5000 B.C.-1700 A.D.: Natural remedies for asthma in Mesoamerica

If you had asthma or asthma-like symptoms and lived in America around 5000 B.C., chances are you'd pray to the various spirits for health and healing just as your ancestors did in Asia.  Although, as time passed, there were a variety of other options that were available for you to try, including an inhaler of sorts.

According to Plinio Prioreschi, in his 1991 book "A History of Medicine," most of what is known about pre-Columbian medicine in America comes from Spanish writers.  The reason for this is many older texts are either too primitive and too vague to provide such knowledge, or they have simply disappeared. Either that, or they were destroyed. (1, page 548)
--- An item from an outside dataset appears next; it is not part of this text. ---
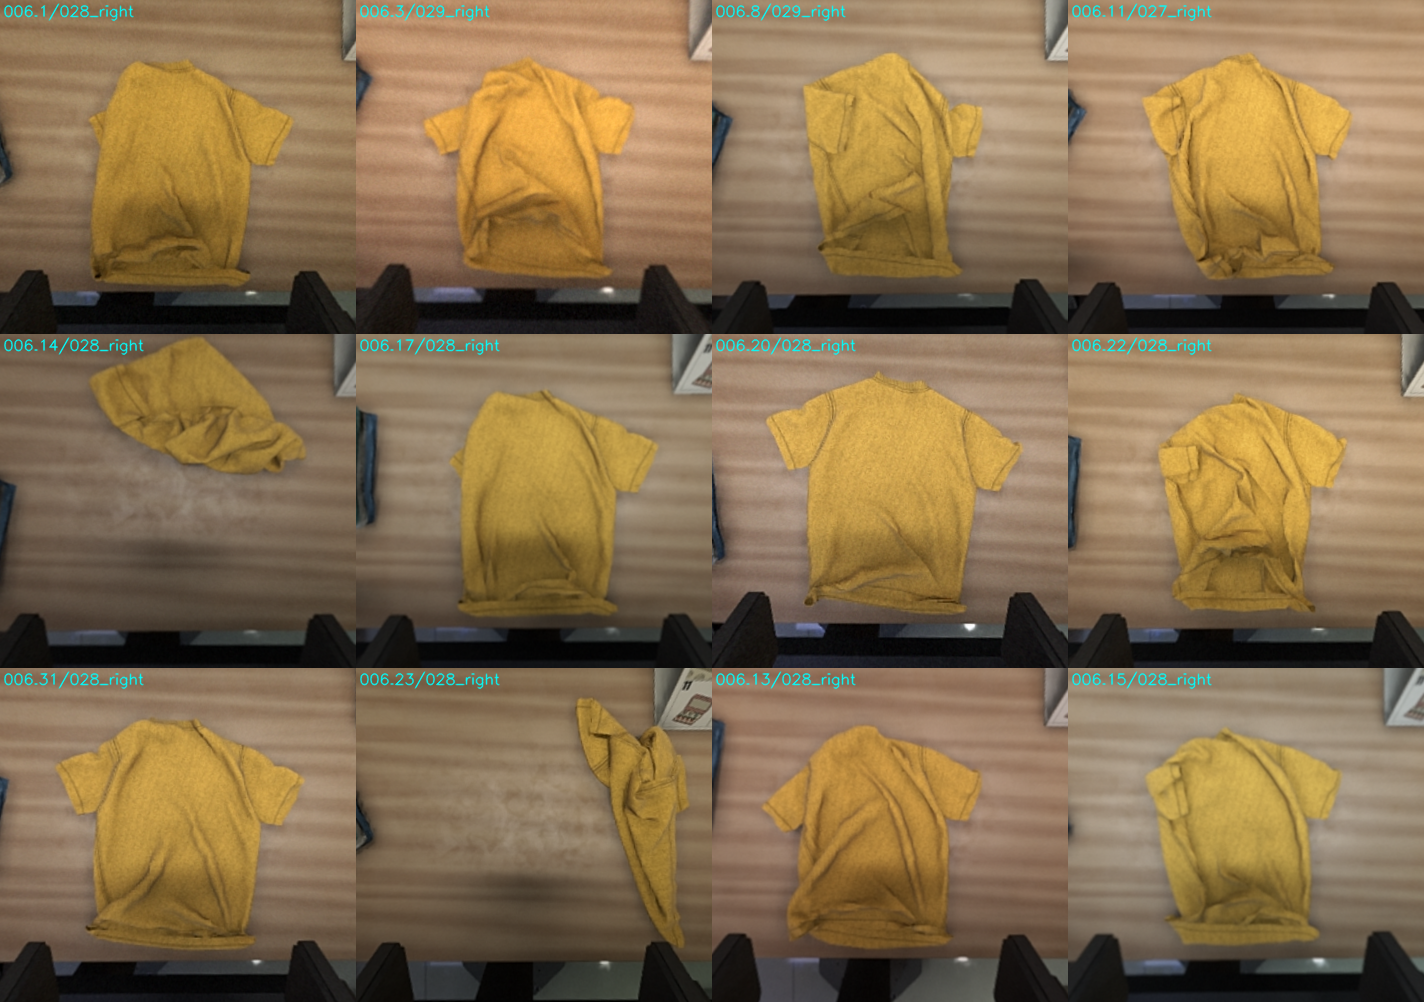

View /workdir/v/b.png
It's a sad truth in world history that often when a new culture takes over many structures and the documents they contain are destroyed.  Prioreschi says that most pre-Columbian medical documents were destroyed by the Spanish because they contained religious components.  Since part of the Spanish mission was to spread Christianity, anything resembling other religious beliefs had to be destroyed.  So it's unfortunate that in the path of this destruction, not even medical knowledge was spared.  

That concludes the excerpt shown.